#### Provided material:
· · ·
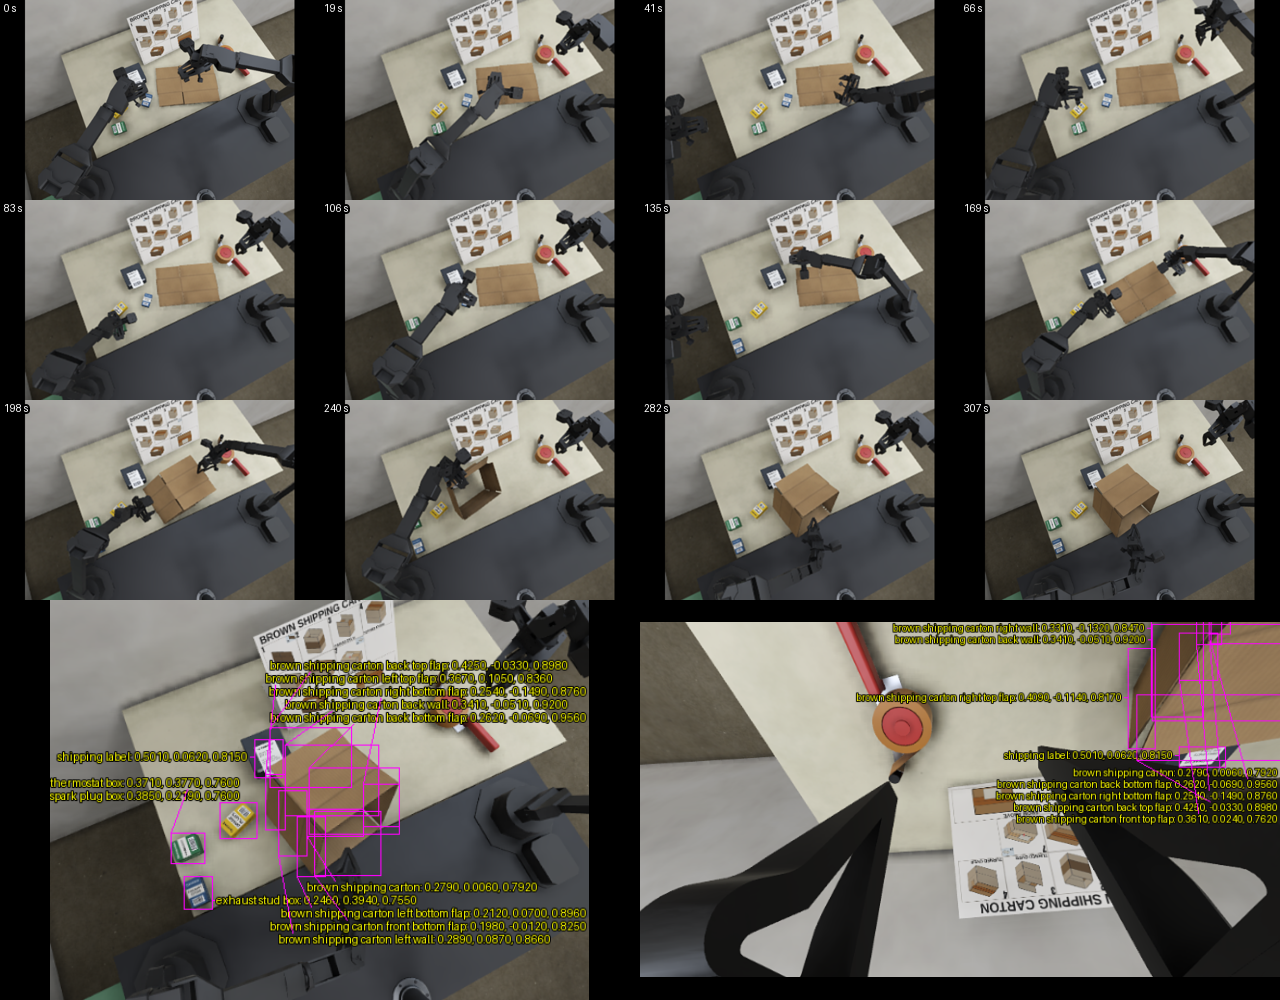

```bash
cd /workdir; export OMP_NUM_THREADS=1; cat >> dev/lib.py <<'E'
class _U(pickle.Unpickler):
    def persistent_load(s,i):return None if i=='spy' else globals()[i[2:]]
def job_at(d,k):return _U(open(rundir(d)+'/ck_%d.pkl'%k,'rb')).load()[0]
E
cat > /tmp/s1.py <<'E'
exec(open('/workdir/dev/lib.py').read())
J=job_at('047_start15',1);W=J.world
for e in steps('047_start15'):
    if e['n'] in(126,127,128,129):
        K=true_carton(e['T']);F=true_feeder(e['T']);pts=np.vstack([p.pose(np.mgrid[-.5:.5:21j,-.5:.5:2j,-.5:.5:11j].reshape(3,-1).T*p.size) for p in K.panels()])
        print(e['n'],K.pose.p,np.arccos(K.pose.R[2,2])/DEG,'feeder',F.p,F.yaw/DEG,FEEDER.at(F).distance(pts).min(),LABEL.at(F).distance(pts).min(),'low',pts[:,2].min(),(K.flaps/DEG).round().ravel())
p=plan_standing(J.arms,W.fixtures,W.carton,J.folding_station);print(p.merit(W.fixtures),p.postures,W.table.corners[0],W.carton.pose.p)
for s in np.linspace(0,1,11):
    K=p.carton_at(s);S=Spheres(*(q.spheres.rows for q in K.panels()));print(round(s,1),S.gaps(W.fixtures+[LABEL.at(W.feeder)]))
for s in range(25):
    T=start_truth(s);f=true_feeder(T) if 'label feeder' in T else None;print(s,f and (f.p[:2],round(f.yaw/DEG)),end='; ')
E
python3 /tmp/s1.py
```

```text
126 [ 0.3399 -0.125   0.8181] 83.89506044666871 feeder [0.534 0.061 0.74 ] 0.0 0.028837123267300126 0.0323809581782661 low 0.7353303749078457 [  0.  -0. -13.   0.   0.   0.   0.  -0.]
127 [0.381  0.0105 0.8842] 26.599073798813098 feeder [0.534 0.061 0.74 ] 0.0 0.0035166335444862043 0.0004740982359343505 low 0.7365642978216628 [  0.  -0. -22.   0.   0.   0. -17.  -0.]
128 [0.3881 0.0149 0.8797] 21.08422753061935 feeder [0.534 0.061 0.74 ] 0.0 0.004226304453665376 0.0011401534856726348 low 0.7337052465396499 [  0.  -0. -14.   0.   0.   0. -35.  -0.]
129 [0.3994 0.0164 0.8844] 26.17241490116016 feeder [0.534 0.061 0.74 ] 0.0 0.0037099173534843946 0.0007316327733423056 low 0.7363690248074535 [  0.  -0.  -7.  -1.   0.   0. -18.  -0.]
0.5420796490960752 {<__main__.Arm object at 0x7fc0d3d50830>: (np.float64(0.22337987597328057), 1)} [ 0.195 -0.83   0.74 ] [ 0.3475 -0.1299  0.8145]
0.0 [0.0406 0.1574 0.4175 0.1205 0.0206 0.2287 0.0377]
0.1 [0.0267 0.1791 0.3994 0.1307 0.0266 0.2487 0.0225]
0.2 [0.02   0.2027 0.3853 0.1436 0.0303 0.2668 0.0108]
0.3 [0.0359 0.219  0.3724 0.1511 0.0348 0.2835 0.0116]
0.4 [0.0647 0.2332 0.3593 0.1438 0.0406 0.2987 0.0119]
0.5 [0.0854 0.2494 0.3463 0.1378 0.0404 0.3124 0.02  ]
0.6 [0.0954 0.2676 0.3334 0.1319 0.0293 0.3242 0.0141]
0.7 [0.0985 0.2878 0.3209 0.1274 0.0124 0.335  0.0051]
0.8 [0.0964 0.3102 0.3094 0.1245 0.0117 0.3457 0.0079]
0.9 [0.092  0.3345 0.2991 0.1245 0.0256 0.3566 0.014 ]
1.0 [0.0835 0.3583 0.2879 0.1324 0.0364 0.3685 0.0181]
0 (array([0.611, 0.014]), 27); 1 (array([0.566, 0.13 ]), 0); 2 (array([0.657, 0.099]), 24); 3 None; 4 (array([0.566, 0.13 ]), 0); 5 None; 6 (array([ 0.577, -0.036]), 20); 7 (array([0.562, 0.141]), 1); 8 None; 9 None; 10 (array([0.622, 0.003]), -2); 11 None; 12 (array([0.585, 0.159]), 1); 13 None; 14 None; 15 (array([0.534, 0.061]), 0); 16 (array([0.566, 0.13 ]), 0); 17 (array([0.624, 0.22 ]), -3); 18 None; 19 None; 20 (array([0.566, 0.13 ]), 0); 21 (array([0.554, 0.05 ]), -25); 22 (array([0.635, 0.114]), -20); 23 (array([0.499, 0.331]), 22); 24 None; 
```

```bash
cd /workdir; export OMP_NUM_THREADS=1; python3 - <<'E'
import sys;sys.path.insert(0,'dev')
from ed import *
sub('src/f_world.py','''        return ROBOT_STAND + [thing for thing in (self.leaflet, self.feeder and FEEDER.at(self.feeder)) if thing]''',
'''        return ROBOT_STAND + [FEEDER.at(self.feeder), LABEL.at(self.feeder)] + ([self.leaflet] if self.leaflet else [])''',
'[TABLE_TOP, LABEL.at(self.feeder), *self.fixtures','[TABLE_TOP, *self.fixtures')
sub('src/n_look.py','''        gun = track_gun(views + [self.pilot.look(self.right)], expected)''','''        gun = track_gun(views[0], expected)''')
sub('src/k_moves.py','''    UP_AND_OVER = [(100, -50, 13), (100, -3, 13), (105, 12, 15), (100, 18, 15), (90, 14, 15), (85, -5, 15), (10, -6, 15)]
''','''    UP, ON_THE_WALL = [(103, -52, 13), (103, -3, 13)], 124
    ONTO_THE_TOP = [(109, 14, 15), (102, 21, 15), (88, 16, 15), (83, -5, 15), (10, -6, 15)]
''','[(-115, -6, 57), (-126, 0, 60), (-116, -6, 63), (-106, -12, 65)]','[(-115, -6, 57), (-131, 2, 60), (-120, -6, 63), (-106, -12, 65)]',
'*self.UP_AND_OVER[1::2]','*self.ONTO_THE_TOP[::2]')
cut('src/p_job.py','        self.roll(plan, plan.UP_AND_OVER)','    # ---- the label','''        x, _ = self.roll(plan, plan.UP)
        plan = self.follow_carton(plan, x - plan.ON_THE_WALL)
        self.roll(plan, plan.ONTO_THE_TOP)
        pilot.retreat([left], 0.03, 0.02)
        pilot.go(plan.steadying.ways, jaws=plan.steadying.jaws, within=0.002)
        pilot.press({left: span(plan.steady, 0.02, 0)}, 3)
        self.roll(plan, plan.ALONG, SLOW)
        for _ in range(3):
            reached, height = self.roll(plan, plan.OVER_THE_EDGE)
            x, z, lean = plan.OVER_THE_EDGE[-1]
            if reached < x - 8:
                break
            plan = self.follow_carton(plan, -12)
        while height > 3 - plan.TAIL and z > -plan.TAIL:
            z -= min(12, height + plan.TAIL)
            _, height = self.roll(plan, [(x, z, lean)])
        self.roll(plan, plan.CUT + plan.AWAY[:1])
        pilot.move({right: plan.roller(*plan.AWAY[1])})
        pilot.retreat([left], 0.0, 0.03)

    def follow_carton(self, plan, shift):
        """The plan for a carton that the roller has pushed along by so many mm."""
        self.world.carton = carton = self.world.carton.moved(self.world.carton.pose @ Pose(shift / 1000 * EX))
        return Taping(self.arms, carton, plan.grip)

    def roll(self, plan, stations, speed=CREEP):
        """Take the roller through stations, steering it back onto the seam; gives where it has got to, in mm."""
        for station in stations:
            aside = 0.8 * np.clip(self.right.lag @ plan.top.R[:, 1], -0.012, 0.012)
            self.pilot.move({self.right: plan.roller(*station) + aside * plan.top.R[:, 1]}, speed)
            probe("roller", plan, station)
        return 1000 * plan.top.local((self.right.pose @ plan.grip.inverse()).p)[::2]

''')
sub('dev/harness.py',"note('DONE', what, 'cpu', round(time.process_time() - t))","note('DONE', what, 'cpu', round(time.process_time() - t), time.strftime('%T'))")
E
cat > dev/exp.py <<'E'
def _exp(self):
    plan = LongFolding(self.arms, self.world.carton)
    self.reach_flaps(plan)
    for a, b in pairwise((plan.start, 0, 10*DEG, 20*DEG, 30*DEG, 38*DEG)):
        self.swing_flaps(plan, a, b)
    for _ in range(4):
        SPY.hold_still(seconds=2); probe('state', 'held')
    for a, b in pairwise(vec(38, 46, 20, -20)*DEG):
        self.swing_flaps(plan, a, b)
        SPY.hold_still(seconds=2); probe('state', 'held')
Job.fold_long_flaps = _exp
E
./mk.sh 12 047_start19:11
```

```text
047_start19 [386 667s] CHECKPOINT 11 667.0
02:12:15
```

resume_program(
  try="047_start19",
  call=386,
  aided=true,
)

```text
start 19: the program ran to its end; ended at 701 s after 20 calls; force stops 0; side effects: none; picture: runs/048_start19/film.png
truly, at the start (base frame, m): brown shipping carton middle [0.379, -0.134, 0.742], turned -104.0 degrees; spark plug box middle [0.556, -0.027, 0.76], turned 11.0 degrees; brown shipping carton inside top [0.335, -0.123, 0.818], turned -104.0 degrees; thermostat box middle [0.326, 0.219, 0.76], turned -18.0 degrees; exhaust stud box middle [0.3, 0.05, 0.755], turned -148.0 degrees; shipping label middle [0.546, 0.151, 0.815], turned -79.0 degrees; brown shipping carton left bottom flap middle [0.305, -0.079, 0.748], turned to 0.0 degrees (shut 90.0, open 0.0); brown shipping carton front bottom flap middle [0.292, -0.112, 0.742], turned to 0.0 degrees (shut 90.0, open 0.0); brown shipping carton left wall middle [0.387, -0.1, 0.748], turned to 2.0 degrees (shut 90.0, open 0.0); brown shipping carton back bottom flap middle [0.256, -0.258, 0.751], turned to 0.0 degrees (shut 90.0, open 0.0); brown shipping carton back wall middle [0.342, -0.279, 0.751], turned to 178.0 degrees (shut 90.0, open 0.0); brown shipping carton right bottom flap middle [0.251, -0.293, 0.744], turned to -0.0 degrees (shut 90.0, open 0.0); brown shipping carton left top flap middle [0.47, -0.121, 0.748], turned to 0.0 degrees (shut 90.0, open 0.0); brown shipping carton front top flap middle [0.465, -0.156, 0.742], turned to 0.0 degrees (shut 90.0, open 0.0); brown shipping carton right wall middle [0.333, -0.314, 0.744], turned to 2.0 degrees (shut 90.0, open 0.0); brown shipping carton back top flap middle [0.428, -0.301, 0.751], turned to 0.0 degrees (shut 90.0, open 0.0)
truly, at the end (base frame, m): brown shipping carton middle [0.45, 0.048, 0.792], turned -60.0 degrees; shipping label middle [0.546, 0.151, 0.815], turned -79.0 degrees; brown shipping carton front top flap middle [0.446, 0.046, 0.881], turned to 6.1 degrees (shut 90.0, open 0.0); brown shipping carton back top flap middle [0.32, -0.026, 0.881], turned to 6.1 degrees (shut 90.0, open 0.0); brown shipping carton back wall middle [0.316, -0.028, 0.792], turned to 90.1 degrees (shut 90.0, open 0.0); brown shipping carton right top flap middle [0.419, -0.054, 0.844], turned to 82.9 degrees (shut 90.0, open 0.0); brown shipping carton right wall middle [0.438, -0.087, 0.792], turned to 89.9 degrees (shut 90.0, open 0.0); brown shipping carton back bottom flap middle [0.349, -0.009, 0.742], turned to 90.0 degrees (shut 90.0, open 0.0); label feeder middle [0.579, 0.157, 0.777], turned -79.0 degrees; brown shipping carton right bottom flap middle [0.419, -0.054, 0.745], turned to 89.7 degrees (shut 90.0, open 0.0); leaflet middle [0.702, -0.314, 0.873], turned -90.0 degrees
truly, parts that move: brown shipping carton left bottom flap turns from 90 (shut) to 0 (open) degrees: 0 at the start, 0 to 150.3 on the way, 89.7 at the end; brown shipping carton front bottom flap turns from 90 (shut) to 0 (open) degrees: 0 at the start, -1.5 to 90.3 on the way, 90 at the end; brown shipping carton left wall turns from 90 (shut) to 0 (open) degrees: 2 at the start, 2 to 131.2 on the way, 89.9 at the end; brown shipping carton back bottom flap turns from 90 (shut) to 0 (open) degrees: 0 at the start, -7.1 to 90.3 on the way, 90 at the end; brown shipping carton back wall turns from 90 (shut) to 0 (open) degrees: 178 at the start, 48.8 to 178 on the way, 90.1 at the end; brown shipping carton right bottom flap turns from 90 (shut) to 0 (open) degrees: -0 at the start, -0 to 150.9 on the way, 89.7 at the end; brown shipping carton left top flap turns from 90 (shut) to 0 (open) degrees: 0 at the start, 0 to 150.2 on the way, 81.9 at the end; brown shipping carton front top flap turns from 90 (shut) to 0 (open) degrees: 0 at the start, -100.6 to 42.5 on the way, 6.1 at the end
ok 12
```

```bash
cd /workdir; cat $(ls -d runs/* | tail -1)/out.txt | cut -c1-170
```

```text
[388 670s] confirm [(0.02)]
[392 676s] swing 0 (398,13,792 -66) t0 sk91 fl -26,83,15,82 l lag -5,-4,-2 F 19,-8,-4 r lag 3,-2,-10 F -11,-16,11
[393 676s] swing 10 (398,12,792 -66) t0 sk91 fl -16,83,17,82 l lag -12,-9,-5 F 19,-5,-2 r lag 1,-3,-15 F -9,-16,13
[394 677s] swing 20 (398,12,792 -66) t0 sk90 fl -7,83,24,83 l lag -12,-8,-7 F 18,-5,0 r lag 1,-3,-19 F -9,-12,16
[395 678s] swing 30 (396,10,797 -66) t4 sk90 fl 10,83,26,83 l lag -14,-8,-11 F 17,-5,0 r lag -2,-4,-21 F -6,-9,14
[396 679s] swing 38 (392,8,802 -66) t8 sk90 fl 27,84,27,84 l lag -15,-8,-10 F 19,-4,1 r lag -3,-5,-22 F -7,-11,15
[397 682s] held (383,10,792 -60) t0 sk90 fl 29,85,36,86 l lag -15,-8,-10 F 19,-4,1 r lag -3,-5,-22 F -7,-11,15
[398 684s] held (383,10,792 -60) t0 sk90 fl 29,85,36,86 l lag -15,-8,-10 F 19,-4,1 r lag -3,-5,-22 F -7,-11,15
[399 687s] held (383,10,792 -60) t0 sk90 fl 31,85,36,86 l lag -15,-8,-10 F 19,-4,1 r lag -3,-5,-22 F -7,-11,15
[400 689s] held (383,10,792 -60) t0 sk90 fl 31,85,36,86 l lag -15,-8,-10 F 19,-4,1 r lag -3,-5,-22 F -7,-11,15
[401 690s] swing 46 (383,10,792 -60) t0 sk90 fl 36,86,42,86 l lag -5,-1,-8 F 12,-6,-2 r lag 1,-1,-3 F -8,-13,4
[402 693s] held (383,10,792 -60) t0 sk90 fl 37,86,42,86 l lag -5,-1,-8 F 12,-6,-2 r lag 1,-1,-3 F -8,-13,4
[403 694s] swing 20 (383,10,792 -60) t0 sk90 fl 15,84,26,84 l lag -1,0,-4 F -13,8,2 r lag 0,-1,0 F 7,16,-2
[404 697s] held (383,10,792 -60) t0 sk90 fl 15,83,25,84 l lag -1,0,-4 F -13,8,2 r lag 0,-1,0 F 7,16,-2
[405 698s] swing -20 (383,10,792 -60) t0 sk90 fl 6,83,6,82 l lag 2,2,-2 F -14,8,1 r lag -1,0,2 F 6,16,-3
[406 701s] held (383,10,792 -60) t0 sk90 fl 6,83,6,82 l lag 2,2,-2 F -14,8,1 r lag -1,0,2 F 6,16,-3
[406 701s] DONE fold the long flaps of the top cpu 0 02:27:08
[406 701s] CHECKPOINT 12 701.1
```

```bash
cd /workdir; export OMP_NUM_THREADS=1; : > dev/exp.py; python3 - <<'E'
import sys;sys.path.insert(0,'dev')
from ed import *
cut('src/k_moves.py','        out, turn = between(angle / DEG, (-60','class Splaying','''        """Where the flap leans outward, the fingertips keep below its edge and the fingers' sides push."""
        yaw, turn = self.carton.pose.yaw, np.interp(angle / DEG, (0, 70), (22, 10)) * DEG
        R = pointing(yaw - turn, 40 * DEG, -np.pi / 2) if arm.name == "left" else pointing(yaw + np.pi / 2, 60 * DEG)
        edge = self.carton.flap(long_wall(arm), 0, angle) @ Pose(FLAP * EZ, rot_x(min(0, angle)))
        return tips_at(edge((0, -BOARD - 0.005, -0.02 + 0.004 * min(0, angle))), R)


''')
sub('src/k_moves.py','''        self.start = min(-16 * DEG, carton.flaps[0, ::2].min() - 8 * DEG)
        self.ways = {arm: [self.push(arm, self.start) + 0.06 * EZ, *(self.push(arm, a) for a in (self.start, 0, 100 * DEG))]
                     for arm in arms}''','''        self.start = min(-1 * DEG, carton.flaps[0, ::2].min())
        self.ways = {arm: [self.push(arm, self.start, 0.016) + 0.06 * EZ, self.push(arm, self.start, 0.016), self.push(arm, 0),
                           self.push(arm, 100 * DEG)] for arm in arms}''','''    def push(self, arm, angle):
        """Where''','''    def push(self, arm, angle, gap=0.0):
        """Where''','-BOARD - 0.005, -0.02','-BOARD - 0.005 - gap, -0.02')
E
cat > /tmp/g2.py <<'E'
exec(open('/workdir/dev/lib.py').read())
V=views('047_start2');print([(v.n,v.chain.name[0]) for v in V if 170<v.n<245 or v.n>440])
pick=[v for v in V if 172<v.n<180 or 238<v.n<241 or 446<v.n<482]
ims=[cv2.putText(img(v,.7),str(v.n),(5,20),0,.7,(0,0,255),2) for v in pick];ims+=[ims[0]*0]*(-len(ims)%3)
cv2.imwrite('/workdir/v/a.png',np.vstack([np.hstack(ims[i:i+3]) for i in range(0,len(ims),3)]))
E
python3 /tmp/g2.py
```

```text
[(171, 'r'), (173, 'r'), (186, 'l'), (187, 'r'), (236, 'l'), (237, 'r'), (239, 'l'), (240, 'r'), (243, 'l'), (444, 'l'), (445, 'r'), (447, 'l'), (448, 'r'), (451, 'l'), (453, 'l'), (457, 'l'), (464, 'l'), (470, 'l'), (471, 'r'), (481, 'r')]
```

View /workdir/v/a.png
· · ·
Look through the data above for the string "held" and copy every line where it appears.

        SPY.hold_still(seconds=2); probe('state', 'held')
        SPY.hold_still(seconds=2); probe('state', 'held')
[397 682s] held (383,10,792 -60) t0 sk90 fl 29,85,36,86 l lag -15,-8,-10 F 19,-4,1 r lag -3,-5,-22 F -7,-11,15
[398 684s] held (383,10,792 -60) t0 sk90 fl 29,85,36,86 l lag -15,-8,-10 F 19,-4,1 r lag -3,-5,-22 F -7,-11,15
[399 687s] held (383,10,792 -60) t0 sk90 fl 31,85,36,86 l lag -15,-8,-10 F 19,-4,1 r lag -3,-5,-22 F -7,-11,15
[400 689s] held (383,10,792 -60) t0 sk90 fl 31,85,36,86 l lag -15,-8,-10 F 19,-4,1 r lag -3,-5,-22 F -7,-11,15
[402 693s] held (383,10,792 -60) t0 sk90 fl 37,86,42,86 l lag -5,-1,-8 F 12,-6,-2 r lag 1,-1,-3 F -8,-13,4
[404 697s] held (383,10,792 -60) t0 sk90 fl 15,83,25,84 l lag -1,0,-4 F -13,8,2 r lag 0,-1,0 F 7,16,-2
[406 701s] held (383,10,792 -60) t0 sk90 fl 6,83,6,82 l lag 2,2,-2 F -14,8,1 r lag -1,0,2 F 6,16,-3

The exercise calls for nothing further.